Last January, not long after the Cologne story broke, a 13-year-old Russian girl in Berlin claimed she was kidnapped and raped by a group of Arab immigrants. The popular Russian TV network Channel One aired a segment about her story, which falsely claimed the city's police were ignoring her allegations, prompting a protest in the streets of Berlin. The only problem: The story was false. And it has raised concerns about potential Russian interference in the election through the use of leaks, cyberattacks and fake news aimed at the 3 million Russian émigrés living in Germany.

Lee and Aced say it's unclear if fake stories will influence upcoming elections. Studies offer mixed results as to how much Germans trust the press. But the two researchers believe the anti-immigrant sentiment, fueled by false news stories, has forced Merkel to harden her immigration rhetoric. Merkel recently expressed support for a ban on full-face veils—a position that was initially championed by the AfD.

Mai is sticking to his story about the migrant mob—though the publicity has been bad for business. "Why would I tell people a story like this?" he says, sitting in the corner of his mostly empty bar on a rainy Saturday evening in March. "It's not good for my reputation.… People come into this bar to call me a racist. They ask if this is the 'Nazi bar' they read about in the papers."
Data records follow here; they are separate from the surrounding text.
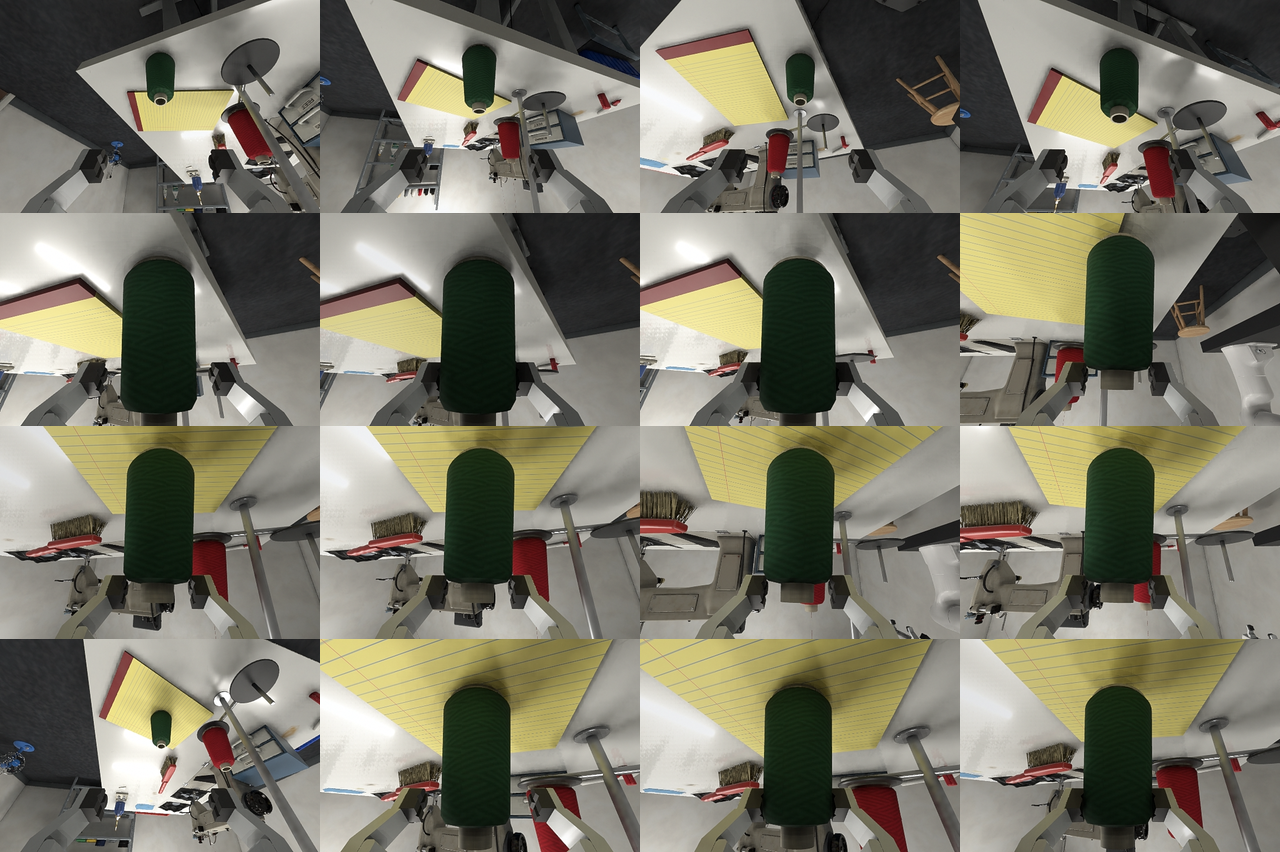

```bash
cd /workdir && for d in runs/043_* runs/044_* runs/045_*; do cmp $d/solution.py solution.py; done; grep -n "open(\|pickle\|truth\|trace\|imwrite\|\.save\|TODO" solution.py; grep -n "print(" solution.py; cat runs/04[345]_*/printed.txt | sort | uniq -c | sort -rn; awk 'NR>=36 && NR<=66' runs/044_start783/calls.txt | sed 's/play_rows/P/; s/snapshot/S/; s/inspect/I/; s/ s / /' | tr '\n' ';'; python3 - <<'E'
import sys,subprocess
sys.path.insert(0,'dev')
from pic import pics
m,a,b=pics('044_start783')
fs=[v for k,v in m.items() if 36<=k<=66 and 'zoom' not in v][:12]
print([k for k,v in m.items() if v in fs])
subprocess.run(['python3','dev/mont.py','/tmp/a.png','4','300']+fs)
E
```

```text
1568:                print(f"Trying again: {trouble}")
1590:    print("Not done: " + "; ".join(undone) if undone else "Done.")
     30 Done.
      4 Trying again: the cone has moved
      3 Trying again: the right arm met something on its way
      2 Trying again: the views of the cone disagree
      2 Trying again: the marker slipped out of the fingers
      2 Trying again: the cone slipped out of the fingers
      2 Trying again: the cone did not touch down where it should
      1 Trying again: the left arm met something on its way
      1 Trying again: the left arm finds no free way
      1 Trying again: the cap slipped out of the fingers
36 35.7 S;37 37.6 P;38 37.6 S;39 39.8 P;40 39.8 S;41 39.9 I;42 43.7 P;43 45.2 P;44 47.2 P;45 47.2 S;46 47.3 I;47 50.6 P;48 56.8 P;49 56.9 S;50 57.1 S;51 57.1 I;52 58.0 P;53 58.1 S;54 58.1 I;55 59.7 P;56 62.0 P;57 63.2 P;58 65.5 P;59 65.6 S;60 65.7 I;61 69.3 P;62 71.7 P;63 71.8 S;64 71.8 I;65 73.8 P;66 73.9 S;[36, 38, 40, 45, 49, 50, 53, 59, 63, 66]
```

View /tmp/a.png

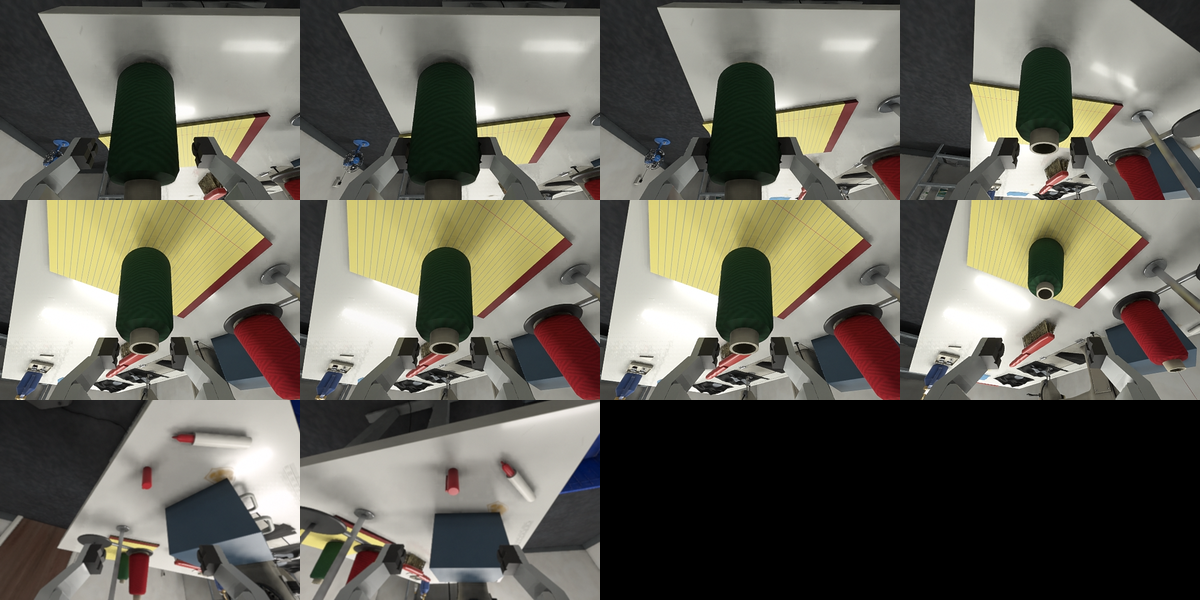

Yet McCormack dismisses Mai's story as a lie. And it's not the only one he's seen printed recently. In January, police in Dortmund quashed a story run by Breitbart News that claimed a mob chanted " Allahu akbar " while setting a church on fire. Police said the night was, in fact, "rather average to quiet."

"Fake stories can be dangerous," McCormack says, "because many people could believe it to be real." If Mai's story is any indication, many Germans already do.